Introduction

Central fatigue is characterized by the failure of the nervous system to fully activate motor units of the exercising muscles. The gold standard procedure to measure central fatigue, the twitch interpolation technique (Merton, 1954), has been used for decades and consists of superimposing a supramaximal twitch or high frequency doublets to the peak force developed during a maximal voluntary contraction (MVC)(Gandevia, 2001). The amplitude of the superimposed twitch response is then normalized by the amplitude of a potentiated twitch on resting muscles to calculate voluntary activation (VA) level using the following formula:

VA (%) = 100 – 100 x superImposedTwitch/potentiatedTwitch (1)
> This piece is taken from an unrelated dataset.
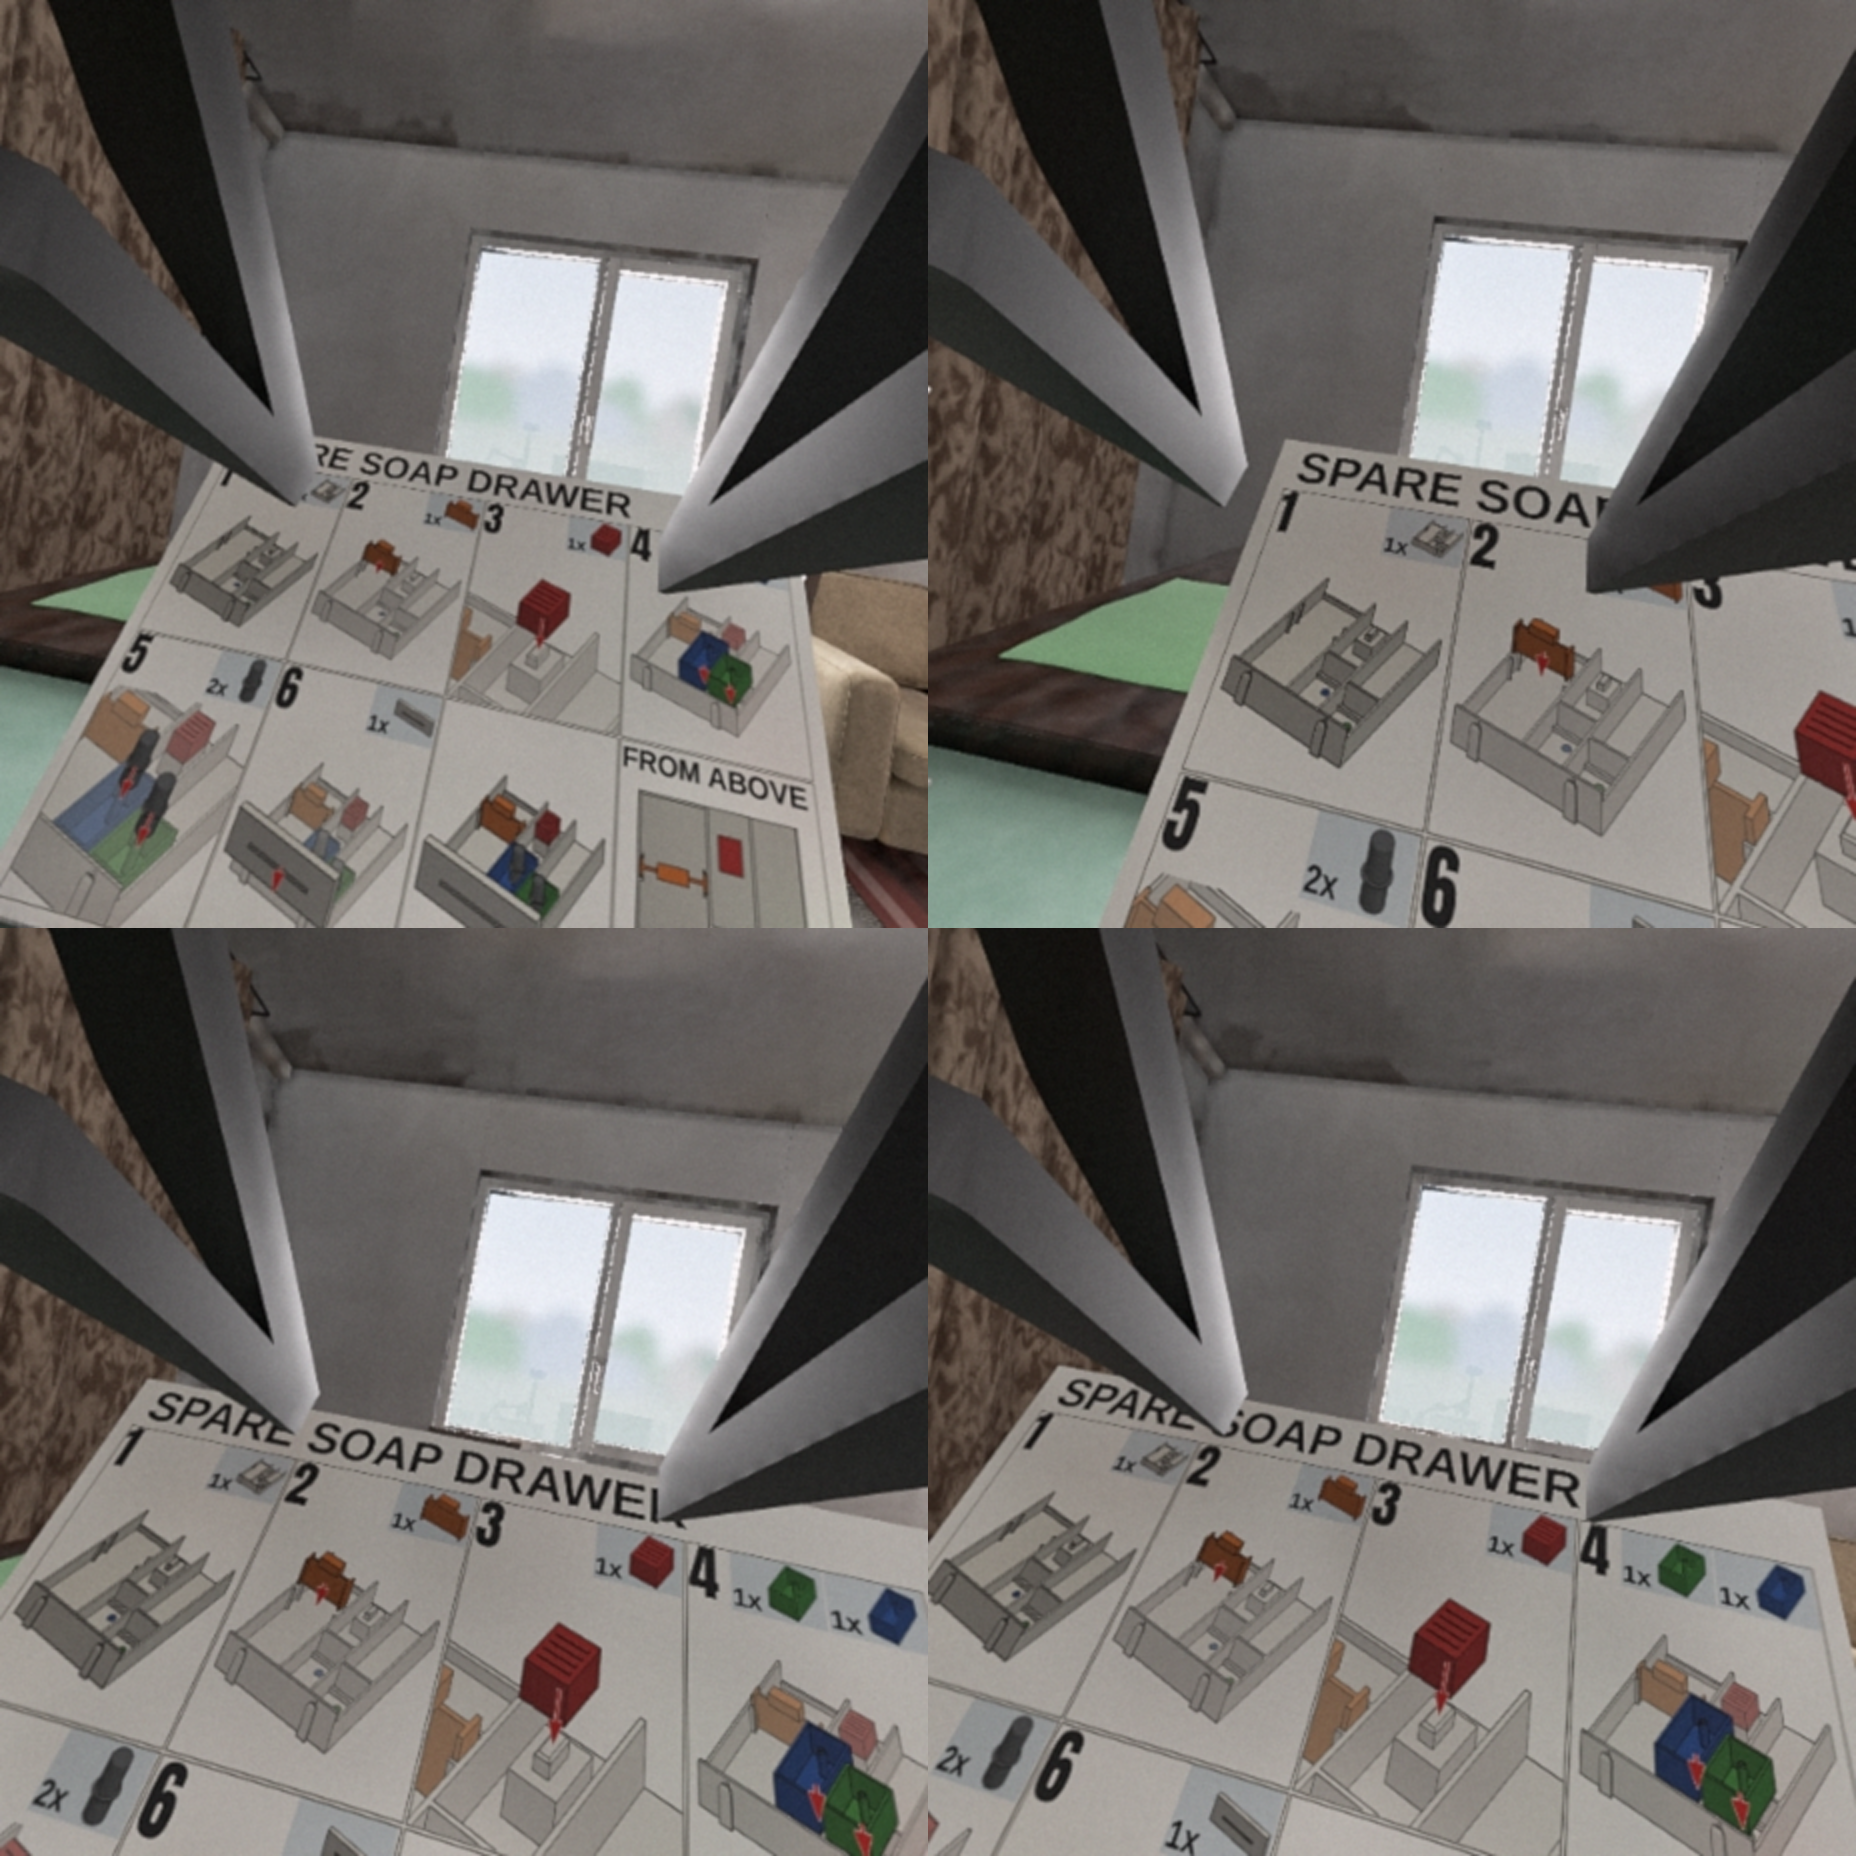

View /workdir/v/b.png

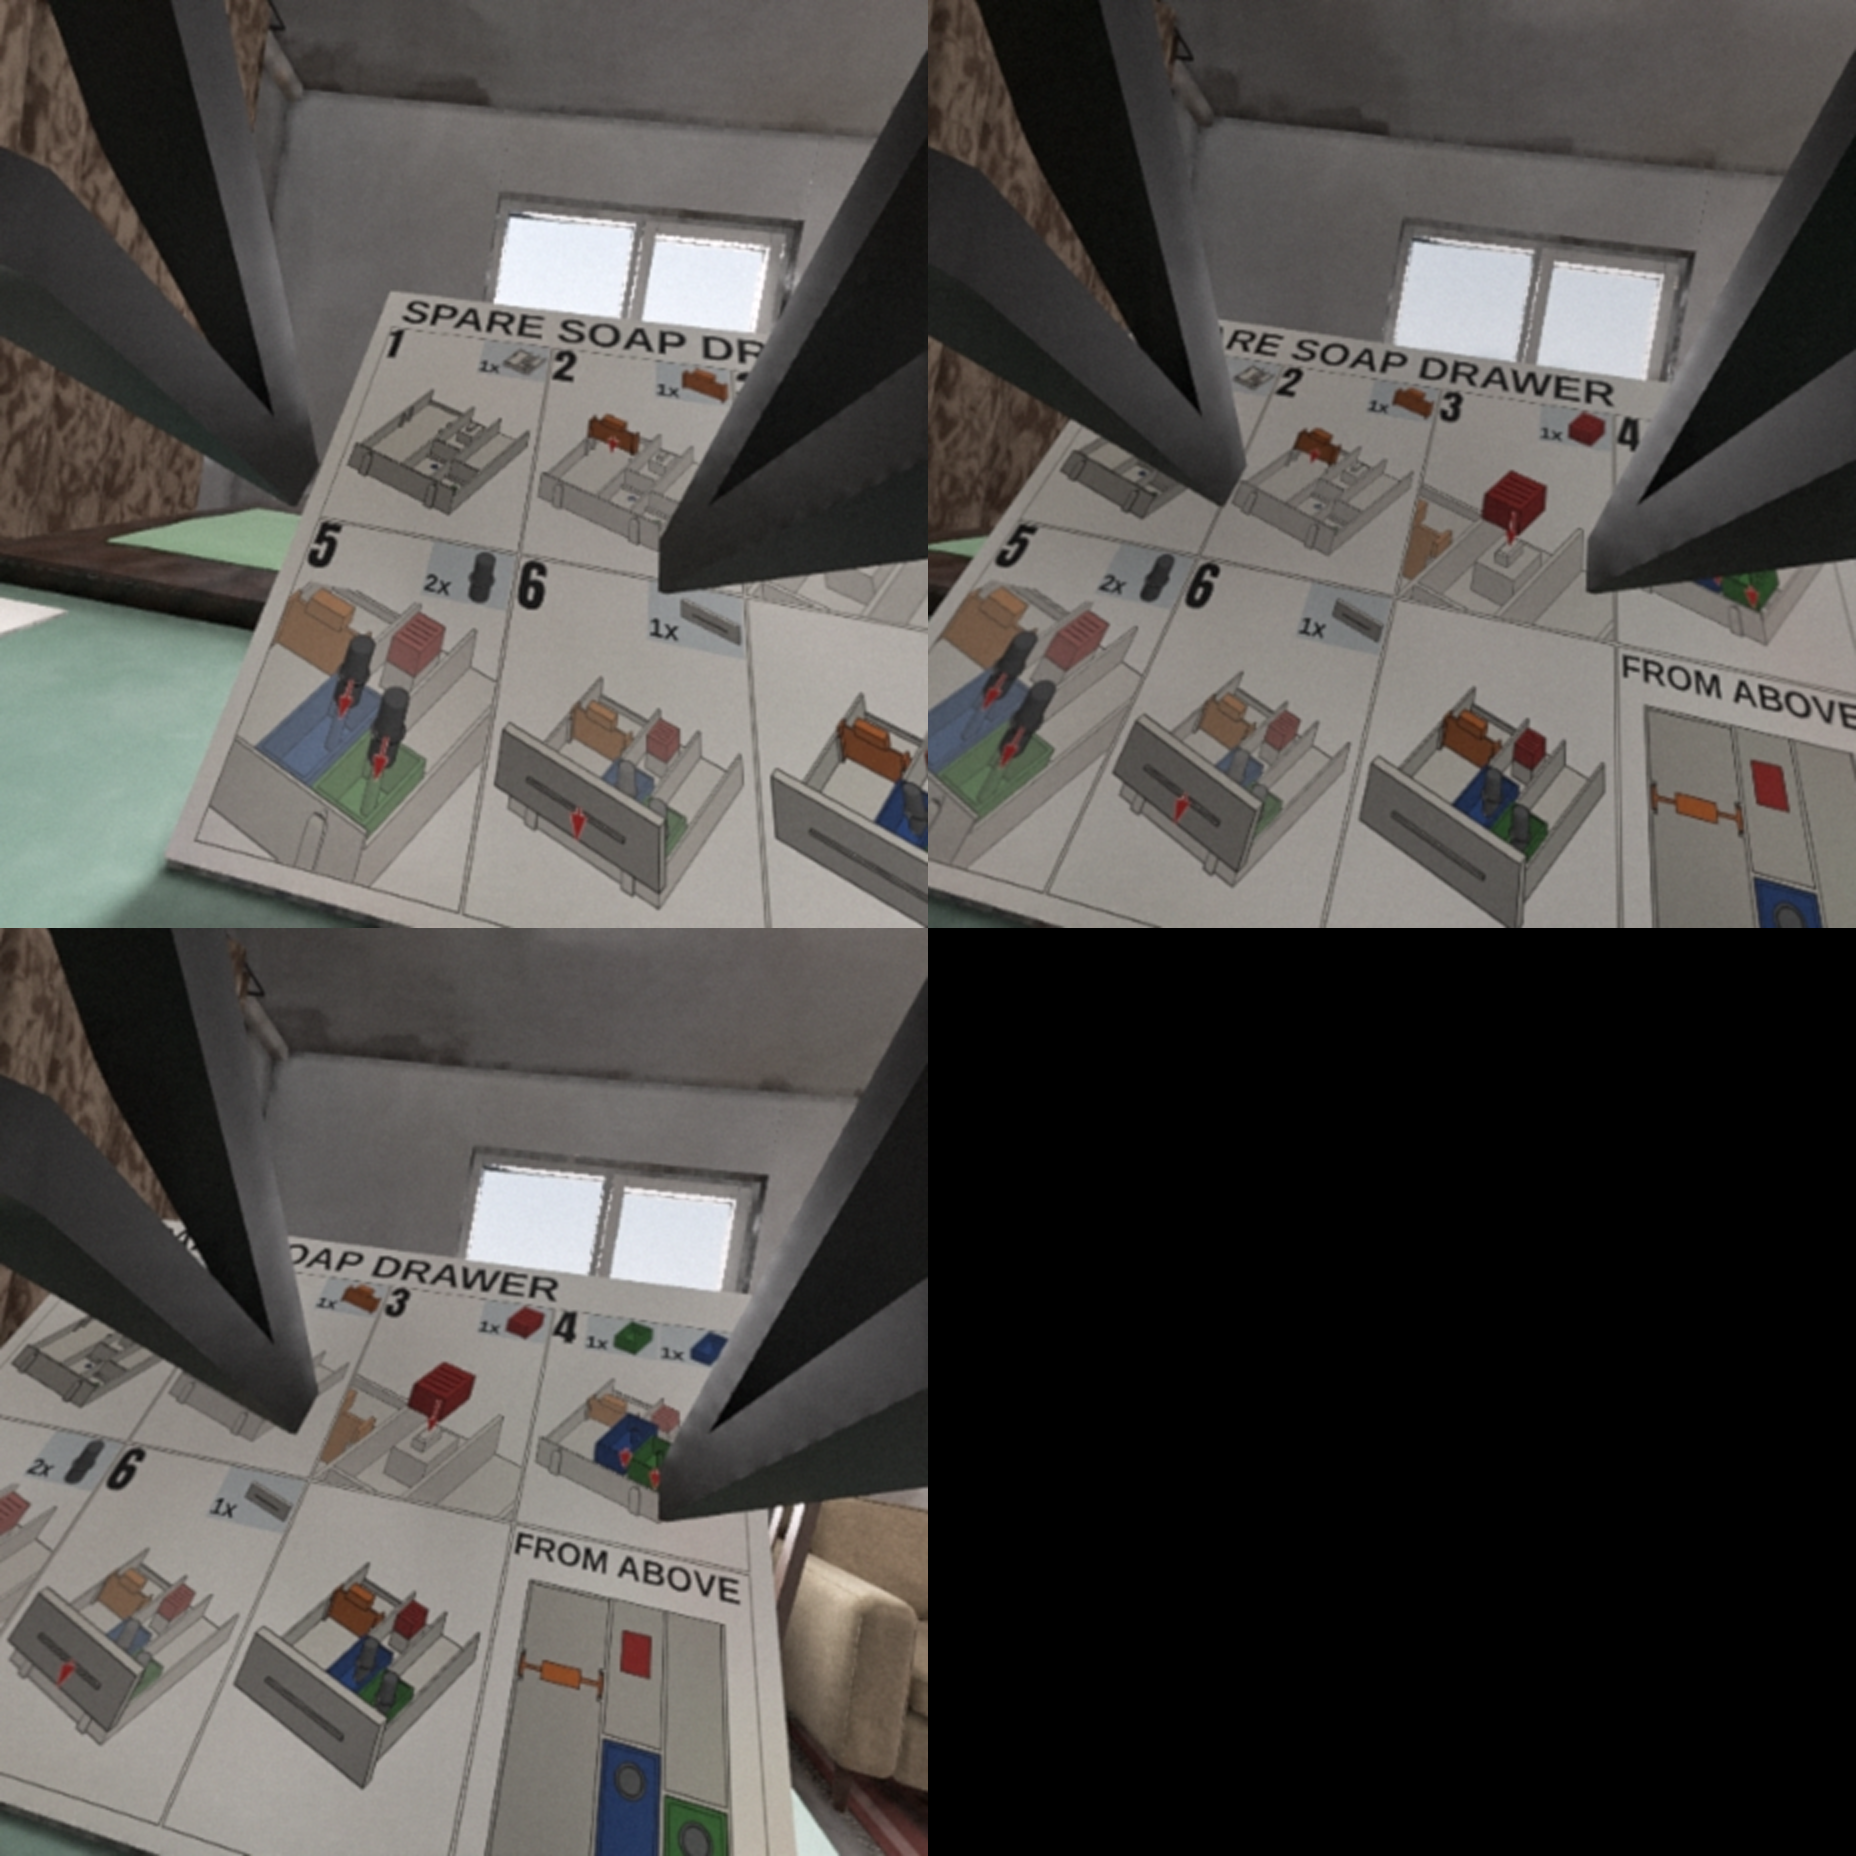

One key limit of this method arises when the superimposed twitch is not evoked at the peak force developed during the MVC, resulting in a submaximal measurement of the voluntary activation level. To circumvent this limit, a correction factor (CorrFactor) has been developed to extrapolate the maximal VA using the following formula (Strojnik & Komi, 1998):

expectedVA (%) = 100 – 100 x superImposedTwtich * CorrFactor/potentiated twitch (2)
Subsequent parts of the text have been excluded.